Internal stress, influenced by:

  • temperature profile during cooling
  • cavity surface temperature in both halves of the mold

Crystallization in semi-crystalline thermoplastics, influenced by:

  • cavity surface temperature
  • cooling curve (effectiveness of the cooling system)

Mechanical obstruction of shrinkage, influenced by:

  • mold constraint

Furthermore, the thermal contraction is influenced by the thermodynamic process during injection molding, particularly by:

  • the pressure curve during cooling
  • the hold pressure effectiveness and the shear load on the melt due to the gate design and location
  • the melt temperature and other processing conditions

Since shrinkage is a time-related variable, the time at which the shrinkage is measured after removal from the mold should be indicated to provide for a precise definition. A distinction is made between:

  • ejection shrinkage, Se, which is measured immediately after the part is removed from the mold
  • processing shrinkage, Sver, which is calculated after approx. 16 hours of storage in a normal climate and represents the difference between the dimensions of the cold mold and the molding
  • after-shrinkage, Sn, which may cause a further dimensional change after long storage, especially under the influence of temperature.

This results in total shrinkage, which consists of the processing shrinkage and after-shrinkage. If one examines the overall framework of shrinkage, four main influencing variables can be described:

  • material
  • processing conditions
  • component design
  • mold technology

Shrinkage conditions at the component

The varying shrinkage behavior of amorphous and semi-crystalline plastics can be illustrated very well in a p-, v-, d – diagram. In contrast to amorphous plastics, crystallization occurs in semi-crystalline plastics in the course of cooling when the temperature of the piece falls below the crystallization temperature. A nearly defect-free order is created in this process, resulting in considerable shrinkage. The crystallization behavior depends on temperature and time. In the case of slow cooling, a high degree of crystallization ensues, i.e. the shrinkage rises. If the temperature drop is rapid, a lower degree of crystallization results and thus less processing shrinkage. However, increased aftercrystallization may occur under a temperature load, leading to undesired after-shrinkage. Fillers influence the shrinkage behavior due to their low expansion capacity. While round fillers generally reduce shrinkage, glass fibers generate shrinkage differences depending on the orientation. Shrinkage is reduced to a greater extent longitudinally to the orientation than crosswise to the glass fiber layers. This behavior must be taken into account in the design of the gating system since the shrinkage differences that arise may lead to distortion in the event of an unfavorable glass fiber position in the mold.

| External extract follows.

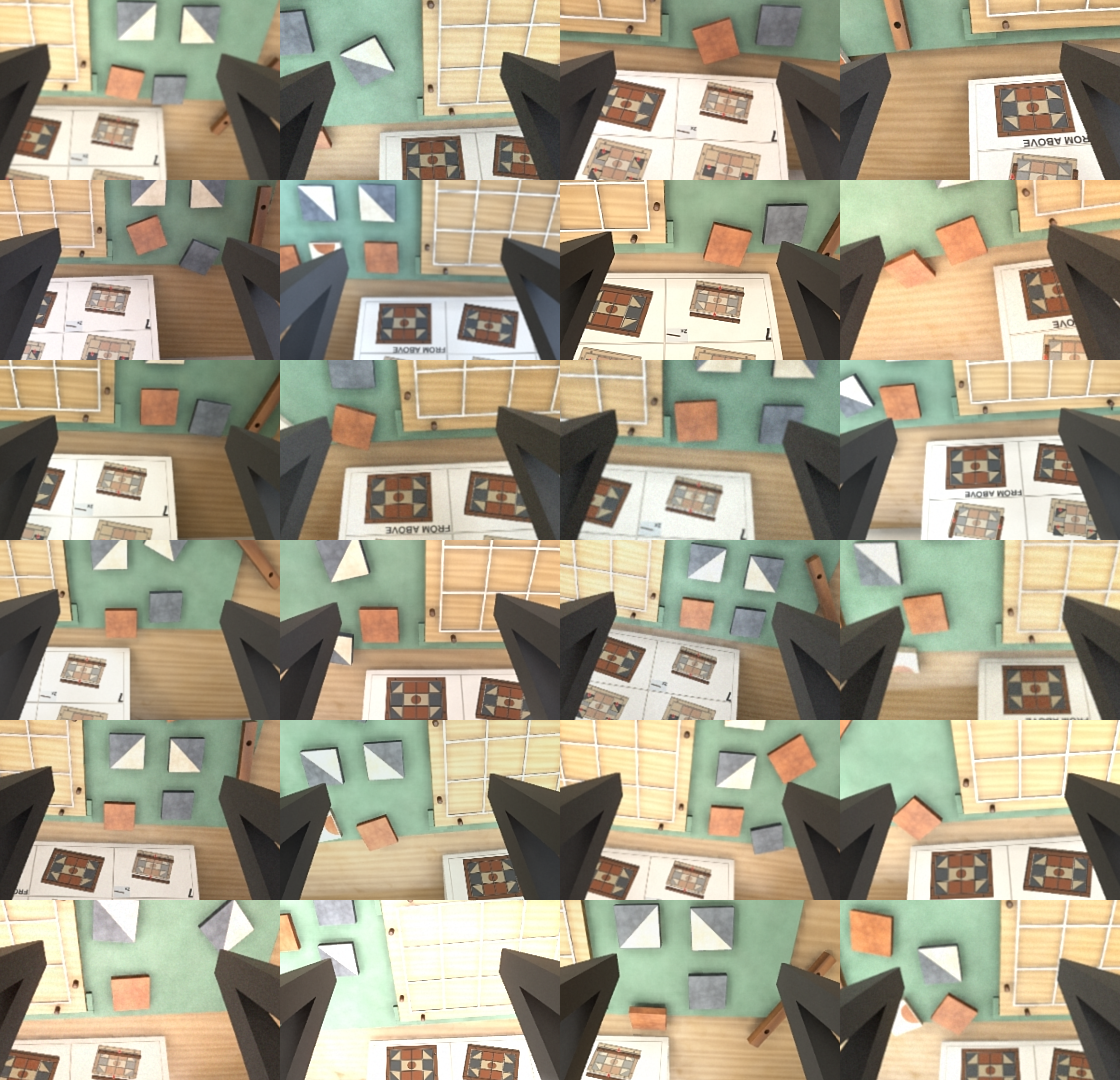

p-v-d- diagram for an amorphous and a semi-crystalline plastic

In addition to surface quality requirements, plastic components must also meet mechanical requirements. To achieve functionality, ribs and other structural measures are necessary. To avoid surface marks, these ribs are designed with a small wall thickness. However, wall thickness differences may lead to varying shrinkage behavior that is weaker or stronger depending on the plastic used. In the case of semi-crystalline materials, a large wall thickness results in slower cooling, which then leads to greater shrinkage. This behavior is more pronounced in semi-crystalline materials than in amorphous thermoplastics. The resulting shrinkage differences in the molding lead to internal stresses in the molding, which are either absorbed through the inherent rigidity of the structure or reduced through special processing conditions.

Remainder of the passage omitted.